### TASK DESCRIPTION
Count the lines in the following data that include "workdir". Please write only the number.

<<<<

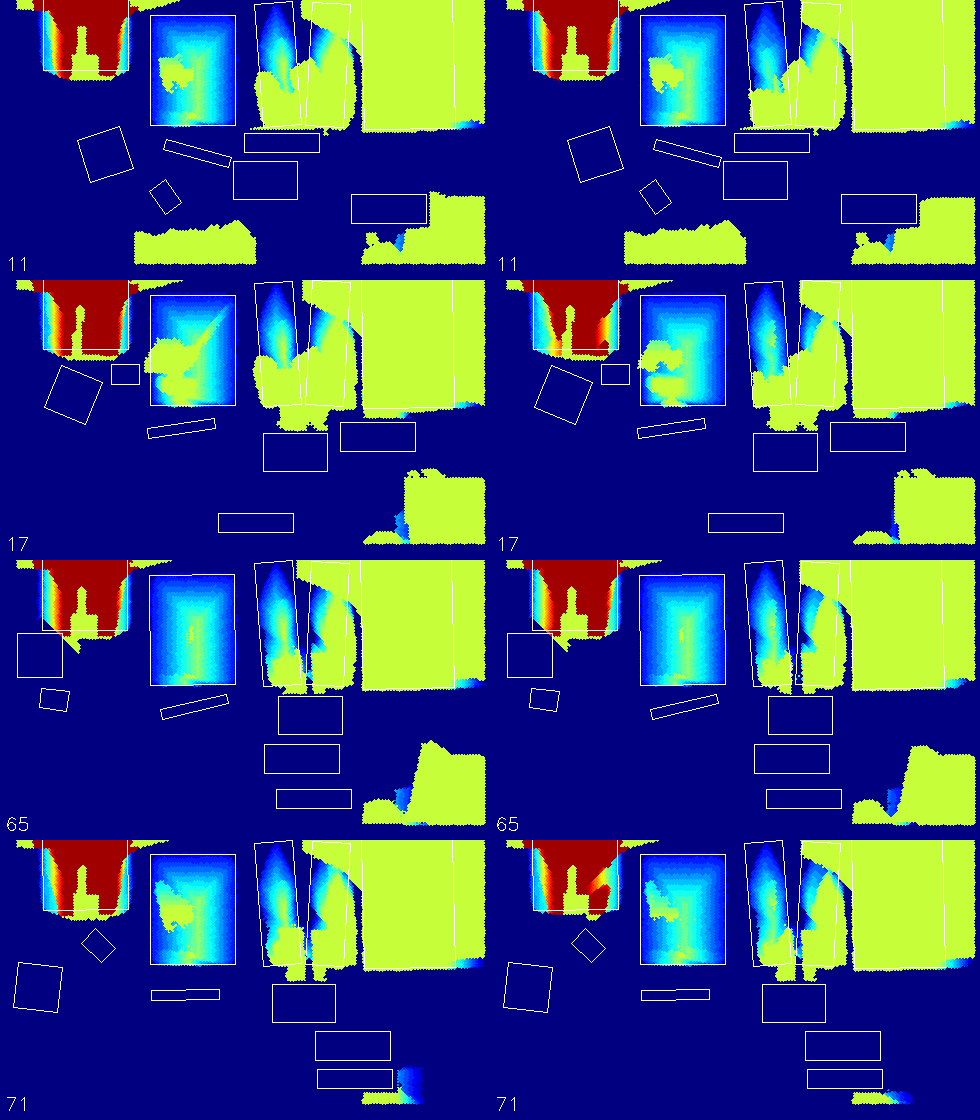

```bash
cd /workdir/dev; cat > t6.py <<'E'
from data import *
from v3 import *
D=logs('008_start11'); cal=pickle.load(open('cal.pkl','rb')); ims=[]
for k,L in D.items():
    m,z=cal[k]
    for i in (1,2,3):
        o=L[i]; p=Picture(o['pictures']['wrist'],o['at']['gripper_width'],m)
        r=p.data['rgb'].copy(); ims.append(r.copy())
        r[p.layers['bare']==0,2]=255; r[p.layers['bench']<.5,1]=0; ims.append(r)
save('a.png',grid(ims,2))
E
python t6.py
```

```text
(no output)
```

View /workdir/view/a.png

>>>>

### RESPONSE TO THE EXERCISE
2